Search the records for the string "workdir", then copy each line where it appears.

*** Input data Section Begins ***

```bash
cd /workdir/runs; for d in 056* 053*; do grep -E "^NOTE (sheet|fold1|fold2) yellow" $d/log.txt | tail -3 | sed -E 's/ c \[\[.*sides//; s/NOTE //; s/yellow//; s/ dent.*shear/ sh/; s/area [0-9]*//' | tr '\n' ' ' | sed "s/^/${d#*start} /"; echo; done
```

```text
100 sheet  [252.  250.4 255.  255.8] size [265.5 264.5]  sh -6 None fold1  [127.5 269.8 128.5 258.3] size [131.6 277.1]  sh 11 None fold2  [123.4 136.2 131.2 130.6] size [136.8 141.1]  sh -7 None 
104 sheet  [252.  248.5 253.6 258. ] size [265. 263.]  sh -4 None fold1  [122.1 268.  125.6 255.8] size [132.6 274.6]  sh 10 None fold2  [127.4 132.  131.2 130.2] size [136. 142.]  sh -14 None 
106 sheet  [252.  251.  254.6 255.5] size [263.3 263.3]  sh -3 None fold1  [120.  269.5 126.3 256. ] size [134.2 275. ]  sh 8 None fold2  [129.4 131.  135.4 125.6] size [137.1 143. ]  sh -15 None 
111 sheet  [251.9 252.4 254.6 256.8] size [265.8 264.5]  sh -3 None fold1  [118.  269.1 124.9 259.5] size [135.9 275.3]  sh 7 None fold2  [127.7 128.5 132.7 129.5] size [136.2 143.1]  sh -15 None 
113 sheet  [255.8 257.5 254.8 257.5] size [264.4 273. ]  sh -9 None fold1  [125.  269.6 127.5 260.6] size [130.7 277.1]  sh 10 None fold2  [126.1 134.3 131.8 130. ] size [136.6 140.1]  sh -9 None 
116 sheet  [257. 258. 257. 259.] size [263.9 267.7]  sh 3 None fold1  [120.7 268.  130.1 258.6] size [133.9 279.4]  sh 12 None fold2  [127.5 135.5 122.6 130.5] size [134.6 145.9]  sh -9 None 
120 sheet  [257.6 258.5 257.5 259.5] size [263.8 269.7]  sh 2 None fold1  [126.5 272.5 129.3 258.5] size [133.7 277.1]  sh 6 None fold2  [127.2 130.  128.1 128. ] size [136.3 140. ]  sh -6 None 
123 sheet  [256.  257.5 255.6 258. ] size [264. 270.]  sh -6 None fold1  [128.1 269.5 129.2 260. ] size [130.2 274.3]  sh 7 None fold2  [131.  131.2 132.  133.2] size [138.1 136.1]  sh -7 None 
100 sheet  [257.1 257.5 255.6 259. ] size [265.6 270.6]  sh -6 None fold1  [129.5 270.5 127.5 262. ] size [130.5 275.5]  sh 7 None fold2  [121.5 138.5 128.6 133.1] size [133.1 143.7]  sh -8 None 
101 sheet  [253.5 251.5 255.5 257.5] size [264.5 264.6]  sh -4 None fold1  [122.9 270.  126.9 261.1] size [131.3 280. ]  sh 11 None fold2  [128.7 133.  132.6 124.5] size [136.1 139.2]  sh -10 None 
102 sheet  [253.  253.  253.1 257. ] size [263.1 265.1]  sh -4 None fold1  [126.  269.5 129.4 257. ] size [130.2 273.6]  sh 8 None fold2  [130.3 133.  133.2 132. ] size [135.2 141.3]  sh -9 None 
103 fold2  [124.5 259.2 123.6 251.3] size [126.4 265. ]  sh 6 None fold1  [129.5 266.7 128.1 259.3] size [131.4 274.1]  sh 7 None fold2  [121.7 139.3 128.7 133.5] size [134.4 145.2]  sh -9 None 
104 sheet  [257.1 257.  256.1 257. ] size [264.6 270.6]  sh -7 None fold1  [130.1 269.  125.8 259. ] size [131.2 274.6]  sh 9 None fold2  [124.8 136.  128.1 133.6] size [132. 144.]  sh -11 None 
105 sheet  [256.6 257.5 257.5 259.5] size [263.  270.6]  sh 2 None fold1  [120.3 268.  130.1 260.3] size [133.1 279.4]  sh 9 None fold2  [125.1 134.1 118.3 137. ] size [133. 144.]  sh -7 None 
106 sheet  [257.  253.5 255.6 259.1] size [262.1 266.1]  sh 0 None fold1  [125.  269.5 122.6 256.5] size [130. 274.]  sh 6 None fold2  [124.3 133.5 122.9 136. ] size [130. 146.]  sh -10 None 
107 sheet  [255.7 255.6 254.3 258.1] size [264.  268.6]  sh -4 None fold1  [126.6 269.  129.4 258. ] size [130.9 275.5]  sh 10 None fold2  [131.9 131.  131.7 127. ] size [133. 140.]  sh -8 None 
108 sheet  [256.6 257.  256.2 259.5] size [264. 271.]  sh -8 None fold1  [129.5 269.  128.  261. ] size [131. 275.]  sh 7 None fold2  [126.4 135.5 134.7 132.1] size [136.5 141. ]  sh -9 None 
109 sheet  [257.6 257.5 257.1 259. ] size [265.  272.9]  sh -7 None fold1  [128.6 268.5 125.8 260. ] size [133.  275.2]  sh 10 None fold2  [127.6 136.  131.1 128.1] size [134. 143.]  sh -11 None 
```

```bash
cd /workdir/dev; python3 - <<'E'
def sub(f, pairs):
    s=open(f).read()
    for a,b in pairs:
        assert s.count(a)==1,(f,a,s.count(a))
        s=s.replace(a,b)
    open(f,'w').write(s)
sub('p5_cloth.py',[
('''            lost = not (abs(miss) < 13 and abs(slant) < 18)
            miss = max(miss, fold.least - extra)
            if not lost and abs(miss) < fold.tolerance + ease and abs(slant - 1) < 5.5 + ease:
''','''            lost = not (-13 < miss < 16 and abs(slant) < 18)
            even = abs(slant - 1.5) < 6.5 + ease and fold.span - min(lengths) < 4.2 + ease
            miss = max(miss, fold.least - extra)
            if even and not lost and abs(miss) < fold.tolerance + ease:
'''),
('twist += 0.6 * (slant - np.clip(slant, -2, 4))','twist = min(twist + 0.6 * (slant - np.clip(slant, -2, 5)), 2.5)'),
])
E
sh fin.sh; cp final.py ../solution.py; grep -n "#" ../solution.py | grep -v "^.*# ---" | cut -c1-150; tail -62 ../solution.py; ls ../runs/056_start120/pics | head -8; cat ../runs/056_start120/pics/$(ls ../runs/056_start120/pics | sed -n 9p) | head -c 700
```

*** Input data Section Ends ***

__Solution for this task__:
cd /workdir/runs; for d in 056* 053*; do grep -E "^NOTE (sheet|fold1|fold2) yellow" $d/log.txt | tail -3 | sed -E 's/ c \[\[.*sides//; s/NOTE //; s/yellow//; s/ dent.*shear/ sh/; s/area [0-9]*//' | tr '\n' ' ' | sed "s/^/${d#*start} /"; echo; done
cd /workdir/dev; python3 - <<'E'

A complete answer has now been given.